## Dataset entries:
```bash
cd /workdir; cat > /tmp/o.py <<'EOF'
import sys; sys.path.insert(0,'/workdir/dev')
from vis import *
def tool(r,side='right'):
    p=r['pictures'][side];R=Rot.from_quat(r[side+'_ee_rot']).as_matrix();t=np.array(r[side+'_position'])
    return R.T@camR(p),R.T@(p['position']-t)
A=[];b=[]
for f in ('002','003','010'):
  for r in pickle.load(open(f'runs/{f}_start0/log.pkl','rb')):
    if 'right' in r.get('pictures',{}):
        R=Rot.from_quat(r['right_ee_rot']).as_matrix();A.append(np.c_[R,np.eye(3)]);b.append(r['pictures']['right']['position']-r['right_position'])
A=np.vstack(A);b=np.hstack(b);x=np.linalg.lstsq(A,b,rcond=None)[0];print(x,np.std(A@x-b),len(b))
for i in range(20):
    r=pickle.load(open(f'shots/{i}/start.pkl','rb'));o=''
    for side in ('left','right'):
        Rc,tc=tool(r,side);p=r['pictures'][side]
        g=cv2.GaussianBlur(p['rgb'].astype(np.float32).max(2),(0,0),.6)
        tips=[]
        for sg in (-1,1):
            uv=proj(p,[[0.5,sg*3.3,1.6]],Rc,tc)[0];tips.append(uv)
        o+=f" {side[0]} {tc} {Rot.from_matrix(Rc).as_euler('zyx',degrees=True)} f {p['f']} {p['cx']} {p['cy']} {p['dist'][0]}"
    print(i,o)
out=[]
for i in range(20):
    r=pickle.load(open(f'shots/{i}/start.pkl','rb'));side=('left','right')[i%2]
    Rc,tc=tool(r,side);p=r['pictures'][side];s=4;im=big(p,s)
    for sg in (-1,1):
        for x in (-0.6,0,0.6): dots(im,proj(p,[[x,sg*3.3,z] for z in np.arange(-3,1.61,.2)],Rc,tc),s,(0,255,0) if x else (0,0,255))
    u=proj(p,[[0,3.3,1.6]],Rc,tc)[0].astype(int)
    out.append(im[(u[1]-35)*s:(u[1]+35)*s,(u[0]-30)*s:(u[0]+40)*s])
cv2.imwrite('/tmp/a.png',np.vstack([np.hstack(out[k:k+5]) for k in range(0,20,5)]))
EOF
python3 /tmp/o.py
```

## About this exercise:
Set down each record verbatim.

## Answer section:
```bash
cd /workdir; cat > /tmp/o.py <<'EOF'
import sys; sys.path.insert(0,'/workdir/dev')
from vis import *
def tool(r,side='right'):
    p=r['pictures'][side];R=Rot.from_quat(r[side+'_ee_rot']).as_matrix();t=np.array(r[side+'_position'])
    return R.T@camR(p),R.T@(p['position']-t)
A=[];b=[]
for f in ('002','003','010'):
  for r in pickle.load(open(f'runs/{f}_start0/log.pkl','rb')):
    if 'right' in r.get('pictures',{}):
        R=Rot.from_quat(r['right_ee_rot']).as_matrix();A.append(np.c_[R,np.eye(3)]);b.append(r['pictures']['right']['position']-r['right_position'])
A=np.vstack(A);b=np.hstack(b);x=np.linalg.lstsq(A,b,rcond=None)[0];print(x,np.std(A@x-b),len(b))
for i in range(20):
    r=pickle.load(open(f'shots/{i}/start.pkl','rb'));o=''
    for side in ('left','right'):
        Rc,tc=tool(r,side);p=r['pictures'][side]
        g=cv2.GaussianBlur(p['rgb'].astype(np.float32).max(2),(0,0),.6)
        tips=[]
        for sg in (-1,1):
            uv=proj(p,[[0.5,sg*3.3,1.6]],Rc,tc)[0];tips.append(uv)
        o+=f" {side[0]} {tc} {Rot.from_matrix(Rc).as_euler('zyx',degrees=True)} f {p['f']} {p['cx']} {p['cy']} {p['dist'][0]}"
    print(i,o)
out=[]
for i in range(20):
    r=pickle.load(open(f'shots/{i}/start.pkl','rb'));side=('left','right')[i%2]
    Rc,tc=tool(r,side);p=r['pictures'][side];s=4;im=big(p,s)
    for sg in (-1,1):
        for x in (-0.6,0,0.6): dots(im,proj(p,[[x,sg*3.3,z] for z in np.arange(-3,1.61,.2)],Rc,tc),s,(0,255,0) if x else (0,0,255))
    u=proj(p,[[0,3.3,1.6]],Rc,tc)[0].astype(int)
    out.append(im[(u[1]-35)*s:(u[1]+35)*s,(u[0]-30)*s:(u[0]+40)*s])
cv2.imwrite('/tmp/a.png',np.vstack([np.hstack(out[k:k+5]) for k in range(0,20,5)]))
EOF
python3 /tmp/o.py
```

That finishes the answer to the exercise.